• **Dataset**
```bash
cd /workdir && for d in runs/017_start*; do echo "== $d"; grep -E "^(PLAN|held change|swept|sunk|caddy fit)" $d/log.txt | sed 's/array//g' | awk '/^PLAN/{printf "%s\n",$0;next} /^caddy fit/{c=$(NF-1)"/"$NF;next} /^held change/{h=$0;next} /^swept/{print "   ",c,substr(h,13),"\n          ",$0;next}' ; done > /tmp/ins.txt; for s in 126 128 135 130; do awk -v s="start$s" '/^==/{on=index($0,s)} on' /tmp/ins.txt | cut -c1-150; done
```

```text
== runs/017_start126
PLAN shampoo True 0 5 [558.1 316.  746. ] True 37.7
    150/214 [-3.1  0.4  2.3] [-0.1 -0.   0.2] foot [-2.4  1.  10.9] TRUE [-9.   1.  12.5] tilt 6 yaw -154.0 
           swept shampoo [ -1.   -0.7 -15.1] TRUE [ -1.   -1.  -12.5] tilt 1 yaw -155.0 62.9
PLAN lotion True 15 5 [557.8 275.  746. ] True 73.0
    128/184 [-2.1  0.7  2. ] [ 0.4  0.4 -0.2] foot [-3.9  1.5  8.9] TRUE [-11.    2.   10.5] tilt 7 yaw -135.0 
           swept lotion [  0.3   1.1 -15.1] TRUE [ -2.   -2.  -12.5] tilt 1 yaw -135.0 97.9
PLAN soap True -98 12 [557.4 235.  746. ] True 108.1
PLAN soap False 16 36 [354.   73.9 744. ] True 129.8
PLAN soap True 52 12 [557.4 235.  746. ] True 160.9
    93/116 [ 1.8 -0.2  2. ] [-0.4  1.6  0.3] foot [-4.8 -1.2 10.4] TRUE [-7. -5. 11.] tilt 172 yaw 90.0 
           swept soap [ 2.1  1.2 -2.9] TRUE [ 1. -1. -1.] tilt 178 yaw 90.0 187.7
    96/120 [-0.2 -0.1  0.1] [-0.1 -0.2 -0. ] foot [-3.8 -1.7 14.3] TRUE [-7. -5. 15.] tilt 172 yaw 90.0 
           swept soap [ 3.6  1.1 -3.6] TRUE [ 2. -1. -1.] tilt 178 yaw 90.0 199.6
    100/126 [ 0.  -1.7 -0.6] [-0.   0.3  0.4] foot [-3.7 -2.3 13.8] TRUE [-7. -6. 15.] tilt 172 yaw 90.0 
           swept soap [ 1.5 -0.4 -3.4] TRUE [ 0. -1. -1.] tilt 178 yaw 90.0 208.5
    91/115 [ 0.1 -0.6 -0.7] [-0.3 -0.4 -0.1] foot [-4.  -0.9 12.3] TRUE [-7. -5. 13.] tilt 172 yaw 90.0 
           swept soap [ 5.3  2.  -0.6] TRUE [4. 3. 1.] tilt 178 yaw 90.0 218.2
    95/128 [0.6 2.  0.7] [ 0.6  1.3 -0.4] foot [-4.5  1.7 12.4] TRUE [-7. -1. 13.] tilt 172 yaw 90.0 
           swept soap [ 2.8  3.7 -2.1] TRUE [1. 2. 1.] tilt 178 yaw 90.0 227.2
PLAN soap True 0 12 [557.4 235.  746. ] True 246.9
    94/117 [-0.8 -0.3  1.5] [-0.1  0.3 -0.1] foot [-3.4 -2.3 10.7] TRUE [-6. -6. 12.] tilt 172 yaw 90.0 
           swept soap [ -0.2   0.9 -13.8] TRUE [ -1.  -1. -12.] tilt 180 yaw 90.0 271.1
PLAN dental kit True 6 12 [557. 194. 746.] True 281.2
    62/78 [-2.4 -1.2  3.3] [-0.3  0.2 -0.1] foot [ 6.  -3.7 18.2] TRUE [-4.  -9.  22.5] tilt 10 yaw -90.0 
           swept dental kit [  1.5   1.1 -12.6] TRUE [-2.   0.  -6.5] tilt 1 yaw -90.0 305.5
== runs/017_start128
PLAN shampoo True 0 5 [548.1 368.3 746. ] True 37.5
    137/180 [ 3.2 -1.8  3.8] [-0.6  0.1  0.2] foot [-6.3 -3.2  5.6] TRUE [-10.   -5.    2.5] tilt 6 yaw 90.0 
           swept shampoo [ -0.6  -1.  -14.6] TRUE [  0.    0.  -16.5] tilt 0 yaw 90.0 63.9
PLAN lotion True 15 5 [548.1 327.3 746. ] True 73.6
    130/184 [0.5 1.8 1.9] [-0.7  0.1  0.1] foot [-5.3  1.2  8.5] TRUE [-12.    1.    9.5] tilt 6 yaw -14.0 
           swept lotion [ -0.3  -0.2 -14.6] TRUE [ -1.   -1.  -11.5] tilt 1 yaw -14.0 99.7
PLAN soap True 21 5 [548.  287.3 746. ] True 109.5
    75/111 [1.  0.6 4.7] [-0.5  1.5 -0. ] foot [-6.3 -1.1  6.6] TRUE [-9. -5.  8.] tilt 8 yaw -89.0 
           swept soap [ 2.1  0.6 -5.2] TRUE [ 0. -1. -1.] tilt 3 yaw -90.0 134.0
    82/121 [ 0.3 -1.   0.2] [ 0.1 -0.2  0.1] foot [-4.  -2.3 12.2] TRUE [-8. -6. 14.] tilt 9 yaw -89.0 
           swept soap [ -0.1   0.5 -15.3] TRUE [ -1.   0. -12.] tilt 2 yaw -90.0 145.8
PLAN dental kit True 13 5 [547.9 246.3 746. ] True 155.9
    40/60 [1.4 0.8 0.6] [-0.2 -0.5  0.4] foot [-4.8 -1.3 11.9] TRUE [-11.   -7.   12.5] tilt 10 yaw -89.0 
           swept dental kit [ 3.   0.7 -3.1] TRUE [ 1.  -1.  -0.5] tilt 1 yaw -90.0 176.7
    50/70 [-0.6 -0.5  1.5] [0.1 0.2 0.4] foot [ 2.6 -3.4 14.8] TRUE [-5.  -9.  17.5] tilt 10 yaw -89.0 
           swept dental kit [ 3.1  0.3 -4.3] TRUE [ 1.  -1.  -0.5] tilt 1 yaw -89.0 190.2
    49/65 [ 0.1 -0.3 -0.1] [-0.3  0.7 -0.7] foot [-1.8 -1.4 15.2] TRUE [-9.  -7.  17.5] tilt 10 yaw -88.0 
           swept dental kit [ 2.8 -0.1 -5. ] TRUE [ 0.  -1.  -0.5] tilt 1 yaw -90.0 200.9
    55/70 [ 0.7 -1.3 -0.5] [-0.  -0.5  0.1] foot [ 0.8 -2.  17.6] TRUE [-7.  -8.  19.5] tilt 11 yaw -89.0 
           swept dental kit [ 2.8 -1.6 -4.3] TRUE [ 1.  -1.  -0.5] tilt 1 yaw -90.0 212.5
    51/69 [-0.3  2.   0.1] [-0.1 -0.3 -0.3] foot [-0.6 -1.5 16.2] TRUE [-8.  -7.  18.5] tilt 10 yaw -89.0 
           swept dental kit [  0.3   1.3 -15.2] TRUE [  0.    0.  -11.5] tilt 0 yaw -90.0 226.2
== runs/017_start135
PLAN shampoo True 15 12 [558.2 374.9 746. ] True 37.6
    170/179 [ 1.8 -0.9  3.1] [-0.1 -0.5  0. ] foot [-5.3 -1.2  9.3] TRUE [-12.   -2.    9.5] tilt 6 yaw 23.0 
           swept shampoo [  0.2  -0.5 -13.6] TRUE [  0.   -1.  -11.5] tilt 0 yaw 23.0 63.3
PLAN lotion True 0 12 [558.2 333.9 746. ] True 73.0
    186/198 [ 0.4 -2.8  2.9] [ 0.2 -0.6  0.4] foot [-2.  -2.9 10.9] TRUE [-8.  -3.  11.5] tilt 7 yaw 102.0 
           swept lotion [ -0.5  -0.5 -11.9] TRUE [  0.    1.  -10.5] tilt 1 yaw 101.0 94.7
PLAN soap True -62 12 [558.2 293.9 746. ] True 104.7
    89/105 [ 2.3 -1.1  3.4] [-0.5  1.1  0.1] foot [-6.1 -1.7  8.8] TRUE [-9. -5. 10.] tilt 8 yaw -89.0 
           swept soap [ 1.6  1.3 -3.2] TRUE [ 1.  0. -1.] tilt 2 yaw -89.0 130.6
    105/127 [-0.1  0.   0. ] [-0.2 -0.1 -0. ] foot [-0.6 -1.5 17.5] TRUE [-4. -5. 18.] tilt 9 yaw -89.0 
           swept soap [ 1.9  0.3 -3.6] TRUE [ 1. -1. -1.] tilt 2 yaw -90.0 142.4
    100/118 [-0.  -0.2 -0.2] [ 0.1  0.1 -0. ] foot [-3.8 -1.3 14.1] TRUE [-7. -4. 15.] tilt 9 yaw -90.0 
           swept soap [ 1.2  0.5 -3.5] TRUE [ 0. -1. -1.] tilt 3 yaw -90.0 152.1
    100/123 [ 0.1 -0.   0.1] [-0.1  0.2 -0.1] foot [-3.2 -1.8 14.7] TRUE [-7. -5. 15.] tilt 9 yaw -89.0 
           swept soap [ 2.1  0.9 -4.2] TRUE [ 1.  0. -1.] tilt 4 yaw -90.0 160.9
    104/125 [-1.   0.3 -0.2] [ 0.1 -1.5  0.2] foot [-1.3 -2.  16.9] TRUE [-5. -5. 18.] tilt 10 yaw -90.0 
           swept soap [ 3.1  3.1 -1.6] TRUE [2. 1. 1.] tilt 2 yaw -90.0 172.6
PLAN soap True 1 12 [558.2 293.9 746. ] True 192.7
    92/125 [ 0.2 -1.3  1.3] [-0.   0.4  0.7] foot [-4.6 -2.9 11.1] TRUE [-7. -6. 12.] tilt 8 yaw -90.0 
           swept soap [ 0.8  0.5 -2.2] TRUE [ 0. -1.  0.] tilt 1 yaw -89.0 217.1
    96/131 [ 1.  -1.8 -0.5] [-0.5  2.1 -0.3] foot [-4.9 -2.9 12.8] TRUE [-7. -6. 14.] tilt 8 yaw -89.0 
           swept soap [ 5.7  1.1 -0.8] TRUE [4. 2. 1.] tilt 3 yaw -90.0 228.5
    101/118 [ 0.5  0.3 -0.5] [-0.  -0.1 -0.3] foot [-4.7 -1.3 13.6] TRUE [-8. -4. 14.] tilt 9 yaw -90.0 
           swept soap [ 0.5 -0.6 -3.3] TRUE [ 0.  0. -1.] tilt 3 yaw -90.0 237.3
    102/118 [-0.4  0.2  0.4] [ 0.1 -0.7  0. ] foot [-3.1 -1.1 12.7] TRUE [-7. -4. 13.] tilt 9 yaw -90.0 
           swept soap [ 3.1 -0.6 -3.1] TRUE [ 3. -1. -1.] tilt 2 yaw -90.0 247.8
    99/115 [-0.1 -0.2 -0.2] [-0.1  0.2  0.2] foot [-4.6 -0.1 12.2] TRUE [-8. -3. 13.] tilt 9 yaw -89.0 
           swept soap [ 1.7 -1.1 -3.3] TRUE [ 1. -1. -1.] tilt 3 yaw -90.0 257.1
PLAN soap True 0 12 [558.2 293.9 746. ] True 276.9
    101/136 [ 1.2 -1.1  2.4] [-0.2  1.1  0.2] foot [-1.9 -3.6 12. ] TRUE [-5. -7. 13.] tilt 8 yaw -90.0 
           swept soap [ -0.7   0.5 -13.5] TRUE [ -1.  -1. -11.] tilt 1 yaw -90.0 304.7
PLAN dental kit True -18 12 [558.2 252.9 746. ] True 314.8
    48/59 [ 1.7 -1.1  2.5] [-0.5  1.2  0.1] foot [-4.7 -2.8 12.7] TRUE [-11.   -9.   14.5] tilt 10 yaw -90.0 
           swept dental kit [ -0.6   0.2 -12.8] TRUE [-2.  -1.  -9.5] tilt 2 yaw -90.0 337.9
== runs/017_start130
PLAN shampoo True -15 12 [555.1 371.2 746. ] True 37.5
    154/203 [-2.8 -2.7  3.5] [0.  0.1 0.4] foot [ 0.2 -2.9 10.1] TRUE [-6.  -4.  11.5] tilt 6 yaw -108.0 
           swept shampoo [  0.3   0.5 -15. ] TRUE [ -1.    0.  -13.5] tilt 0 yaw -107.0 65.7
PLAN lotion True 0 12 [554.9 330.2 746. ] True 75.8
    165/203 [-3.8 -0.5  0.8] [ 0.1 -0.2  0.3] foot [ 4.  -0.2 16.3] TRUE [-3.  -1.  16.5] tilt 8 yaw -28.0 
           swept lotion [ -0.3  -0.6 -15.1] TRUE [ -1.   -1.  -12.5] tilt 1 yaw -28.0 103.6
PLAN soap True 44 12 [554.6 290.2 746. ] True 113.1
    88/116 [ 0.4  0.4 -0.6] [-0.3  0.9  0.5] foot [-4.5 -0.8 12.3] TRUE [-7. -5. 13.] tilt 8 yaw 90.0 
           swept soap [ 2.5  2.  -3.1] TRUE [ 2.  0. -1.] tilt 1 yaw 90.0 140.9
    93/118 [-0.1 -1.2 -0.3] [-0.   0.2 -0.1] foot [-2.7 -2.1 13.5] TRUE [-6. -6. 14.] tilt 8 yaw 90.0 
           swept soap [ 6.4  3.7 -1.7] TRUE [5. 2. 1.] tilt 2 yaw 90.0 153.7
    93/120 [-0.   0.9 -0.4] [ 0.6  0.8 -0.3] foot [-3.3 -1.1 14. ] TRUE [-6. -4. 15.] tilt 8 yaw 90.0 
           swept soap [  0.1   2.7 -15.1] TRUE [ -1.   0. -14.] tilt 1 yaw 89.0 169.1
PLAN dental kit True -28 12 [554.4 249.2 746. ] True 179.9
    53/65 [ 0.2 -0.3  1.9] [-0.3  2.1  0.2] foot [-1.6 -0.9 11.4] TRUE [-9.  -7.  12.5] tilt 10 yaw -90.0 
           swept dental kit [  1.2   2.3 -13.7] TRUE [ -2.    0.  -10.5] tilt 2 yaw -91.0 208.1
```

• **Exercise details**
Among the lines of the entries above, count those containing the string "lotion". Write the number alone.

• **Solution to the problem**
8